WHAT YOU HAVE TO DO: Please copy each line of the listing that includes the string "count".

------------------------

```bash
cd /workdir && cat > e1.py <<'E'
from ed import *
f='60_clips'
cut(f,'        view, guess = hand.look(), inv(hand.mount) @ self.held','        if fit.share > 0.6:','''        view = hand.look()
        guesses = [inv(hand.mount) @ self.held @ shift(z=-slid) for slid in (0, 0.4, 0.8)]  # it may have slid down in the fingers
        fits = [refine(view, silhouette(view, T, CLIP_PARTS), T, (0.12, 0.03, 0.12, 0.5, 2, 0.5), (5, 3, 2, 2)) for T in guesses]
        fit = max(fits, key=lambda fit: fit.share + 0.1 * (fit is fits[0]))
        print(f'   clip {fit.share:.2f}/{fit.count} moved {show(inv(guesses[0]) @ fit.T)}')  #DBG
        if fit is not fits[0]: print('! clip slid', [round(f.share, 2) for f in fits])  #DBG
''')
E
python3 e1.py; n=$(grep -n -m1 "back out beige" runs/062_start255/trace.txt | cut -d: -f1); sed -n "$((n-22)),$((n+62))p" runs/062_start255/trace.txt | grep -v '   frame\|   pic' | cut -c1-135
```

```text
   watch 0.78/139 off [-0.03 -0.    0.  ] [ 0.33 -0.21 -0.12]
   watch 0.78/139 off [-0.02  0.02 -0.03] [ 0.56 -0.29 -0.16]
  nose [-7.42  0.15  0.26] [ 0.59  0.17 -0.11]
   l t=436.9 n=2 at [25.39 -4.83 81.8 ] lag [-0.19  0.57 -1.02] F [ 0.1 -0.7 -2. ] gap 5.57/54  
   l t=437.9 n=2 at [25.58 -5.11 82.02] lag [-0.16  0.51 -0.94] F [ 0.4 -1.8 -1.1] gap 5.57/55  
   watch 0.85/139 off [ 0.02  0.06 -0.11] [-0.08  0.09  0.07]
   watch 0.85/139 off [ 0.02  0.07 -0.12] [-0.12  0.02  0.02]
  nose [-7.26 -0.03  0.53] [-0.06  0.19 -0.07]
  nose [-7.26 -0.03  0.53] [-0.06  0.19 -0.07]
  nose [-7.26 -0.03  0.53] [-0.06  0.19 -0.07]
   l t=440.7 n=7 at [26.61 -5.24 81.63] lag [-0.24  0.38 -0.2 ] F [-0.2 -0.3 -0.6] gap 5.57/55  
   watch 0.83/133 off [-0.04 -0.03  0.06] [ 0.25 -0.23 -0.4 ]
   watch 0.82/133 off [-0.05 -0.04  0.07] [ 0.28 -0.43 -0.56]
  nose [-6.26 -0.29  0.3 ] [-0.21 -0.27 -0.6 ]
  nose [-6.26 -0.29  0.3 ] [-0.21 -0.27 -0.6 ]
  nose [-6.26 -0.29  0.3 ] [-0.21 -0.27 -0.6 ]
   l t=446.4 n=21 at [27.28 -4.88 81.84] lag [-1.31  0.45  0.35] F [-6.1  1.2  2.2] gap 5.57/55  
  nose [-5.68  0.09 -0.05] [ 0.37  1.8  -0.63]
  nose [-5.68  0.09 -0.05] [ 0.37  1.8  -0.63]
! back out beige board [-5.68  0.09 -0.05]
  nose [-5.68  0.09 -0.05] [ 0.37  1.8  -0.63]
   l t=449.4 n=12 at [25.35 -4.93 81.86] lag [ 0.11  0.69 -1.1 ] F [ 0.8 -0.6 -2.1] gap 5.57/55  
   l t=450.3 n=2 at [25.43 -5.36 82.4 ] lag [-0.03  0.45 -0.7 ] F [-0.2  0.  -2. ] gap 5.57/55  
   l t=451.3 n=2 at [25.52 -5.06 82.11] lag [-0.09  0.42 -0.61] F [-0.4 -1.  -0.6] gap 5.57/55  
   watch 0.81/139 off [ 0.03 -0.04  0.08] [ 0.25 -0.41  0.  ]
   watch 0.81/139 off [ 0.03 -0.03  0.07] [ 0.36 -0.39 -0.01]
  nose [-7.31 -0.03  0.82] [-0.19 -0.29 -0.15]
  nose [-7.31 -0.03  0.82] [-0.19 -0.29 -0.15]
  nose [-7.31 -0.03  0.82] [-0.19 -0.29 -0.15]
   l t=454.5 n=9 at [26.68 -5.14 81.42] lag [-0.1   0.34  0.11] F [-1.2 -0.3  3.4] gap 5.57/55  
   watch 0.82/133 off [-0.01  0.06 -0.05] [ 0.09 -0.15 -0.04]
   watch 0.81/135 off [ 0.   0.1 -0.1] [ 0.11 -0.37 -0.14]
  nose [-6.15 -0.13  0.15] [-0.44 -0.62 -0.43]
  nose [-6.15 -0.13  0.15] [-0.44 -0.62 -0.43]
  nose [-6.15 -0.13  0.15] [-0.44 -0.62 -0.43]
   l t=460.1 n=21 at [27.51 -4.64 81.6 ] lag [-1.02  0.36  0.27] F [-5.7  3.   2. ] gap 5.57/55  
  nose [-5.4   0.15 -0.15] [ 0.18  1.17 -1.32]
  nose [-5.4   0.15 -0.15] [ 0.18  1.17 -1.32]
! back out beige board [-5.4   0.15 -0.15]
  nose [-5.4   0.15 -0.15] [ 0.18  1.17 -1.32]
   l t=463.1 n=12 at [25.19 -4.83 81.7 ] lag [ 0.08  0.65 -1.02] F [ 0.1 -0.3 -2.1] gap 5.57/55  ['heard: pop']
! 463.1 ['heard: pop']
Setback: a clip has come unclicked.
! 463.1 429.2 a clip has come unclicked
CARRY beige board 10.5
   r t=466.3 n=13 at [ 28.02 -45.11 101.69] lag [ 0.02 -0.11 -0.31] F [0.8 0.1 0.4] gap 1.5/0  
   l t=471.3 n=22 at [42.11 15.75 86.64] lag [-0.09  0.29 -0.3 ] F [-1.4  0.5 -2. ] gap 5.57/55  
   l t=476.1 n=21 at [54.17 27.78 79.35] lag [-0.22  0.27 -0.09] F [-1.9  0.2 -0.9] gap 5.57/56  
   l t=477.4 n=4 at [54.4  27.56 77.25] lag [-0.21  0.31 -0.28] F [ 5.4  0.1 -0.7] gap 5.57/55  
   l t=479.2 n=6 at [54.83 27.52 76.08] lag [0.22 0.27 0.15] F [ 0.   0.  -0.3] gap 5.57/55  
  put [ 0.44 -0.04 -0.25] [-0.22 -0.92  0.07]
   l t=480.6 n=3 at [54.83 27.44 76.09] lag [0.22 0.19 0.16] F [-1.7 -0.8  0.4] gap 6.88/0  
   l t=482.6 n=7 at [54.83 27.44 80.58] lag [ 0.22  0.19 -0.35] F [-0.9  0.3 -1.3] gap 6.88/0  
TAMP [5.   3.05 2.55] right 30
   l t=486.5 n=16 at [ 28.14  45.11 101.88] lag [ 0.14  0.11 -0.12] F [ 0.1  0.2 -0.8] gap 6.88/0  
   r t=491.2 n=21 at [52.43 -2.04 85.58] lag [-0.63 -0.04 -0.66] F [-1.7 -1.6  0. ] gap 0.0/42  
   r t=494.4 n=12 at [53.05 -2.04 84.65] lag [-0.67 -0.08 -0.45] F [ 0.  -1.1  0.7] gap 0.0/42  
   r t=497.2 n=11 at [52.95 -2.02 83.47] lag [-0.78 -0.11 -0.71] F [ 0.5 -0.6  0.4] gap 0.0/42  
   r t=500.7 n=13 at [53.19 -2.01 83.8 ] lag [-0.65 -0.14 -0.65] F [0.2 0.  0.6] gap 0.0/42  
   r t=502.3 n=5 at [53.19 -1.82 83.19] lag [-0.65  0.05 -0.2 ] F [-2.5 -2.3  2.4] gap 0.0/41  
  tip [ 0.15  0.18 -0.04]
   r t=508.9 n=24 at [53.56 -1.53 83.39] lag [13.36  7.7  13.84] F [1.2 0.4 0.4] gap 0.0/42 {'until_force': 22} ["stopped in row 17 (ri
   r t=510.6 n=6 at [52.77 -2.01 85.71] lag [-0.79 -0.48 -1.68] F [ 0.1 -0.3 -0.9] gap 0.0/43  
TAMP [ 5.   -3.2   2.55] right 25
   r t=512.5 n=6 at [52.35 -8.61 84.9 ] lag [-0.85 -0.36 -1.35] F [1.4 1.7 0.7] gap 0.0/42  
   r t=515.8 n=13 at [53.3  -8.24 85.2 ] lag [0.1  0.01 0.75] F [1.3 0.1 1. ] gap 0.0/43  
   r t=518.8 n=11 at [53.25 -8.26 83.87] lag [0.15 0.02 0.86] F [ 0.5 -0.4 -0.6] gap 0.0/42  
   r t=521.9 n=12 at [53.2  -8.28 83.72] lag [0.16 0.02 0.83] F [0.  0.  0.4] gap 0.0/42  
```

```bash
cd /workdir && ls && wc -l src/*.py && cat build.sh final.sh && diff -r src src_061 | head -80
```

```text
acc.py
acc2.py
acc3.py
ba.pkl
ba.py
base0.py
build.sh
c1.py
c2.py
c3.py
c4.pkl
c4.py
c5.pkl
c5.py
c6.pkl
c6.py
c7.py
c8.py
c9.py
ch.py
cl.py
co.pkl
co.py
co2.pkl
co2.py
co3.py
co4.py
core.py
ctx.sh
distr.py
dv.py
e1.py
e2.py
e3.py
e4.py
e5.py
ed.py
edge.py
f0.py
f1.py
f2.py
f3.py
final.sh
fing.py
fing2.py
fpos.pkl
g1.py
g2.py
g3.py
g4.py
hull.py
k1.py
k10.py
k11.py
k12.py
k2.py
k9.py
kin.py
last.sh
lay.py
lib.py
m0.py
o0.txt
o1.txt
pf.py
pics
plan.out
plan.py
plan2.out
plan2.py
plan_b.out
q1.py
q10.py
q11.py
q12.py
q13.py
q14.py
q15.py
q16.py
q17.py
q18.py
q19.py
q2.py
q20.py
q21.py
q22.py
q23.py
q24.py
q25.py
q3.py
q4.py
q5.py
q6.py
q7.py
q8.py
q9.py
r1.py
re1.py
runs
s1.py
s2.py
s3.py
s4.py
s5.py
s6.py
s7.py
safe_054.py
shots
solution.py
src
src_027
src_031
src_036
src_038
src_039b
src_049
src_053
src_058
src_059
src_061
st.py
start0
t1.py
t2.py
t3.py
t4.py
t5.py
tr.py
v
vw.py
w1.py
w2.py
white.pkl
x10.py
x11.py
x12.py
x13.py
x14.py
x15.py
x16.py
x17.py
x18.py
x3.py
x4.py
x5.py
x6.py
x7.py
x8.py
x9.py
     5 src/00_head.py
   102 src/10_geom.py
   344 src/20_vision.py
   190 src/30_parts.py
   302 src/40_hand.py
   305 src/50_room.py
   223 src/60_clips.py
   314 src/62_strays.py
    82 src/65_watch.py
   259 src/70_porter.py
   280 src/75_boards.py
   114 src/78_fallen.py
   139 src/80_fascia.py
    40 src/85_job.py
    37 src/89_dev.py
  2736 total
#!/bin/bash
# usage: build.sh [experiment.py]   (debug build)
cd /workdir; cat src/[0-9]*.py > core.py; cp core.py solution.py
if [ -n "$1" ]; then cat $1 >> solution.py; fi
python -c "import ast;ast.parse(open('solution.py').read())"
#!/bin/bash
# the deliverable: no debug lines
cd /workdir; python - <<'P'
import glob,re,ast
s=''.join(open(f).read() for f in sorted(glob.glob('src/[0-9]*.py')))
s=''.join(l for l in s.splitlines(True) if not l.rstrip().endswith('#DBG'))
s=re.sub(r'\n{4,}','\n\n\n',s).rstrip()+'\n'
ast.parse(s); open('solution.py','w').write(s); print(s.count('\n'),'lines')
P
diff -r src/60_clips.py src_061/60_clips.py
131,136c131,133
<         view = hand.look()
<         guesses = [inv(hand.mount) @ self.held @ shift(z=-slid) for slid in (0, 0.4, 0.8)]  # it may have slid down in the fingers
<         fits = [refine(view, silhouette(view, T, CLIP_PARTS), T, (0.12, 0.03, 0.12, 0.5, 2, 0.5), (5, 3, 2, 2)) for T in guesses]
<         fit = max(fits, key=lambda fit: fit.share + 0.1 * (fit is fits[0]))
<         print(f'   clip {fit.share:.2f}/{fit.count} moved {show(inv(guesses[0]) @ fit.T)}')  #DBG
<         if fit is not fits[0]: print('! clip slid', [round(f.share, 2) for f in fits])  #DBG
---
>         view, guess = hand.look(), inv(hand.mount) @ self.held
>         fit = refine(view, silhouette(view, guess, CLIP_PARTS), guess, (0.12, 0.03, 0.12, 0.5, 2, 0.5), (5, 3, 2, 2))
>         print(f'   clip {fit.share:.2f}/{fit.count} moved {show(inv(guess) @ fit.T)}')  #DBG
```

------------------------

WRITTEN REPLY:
        print(f'   clip {fit.share:.2f}/{fit.count} moved {show(inv(guesses[0]) @ fit.T)}')  #DBG
ast.parse(s); open('solution.py','w').write(s); print(s.count('\n'),'lines')
<         print(f'   clip {fit.share:.2f}/{fit.count} moved {show(inv(guesses[0]) @ fit.T)}')  #DBG
>         print(f'   clip {fit.share:.2f}/{fit.count} moved {show(inv(guess) @ fit.T)}')  #DBG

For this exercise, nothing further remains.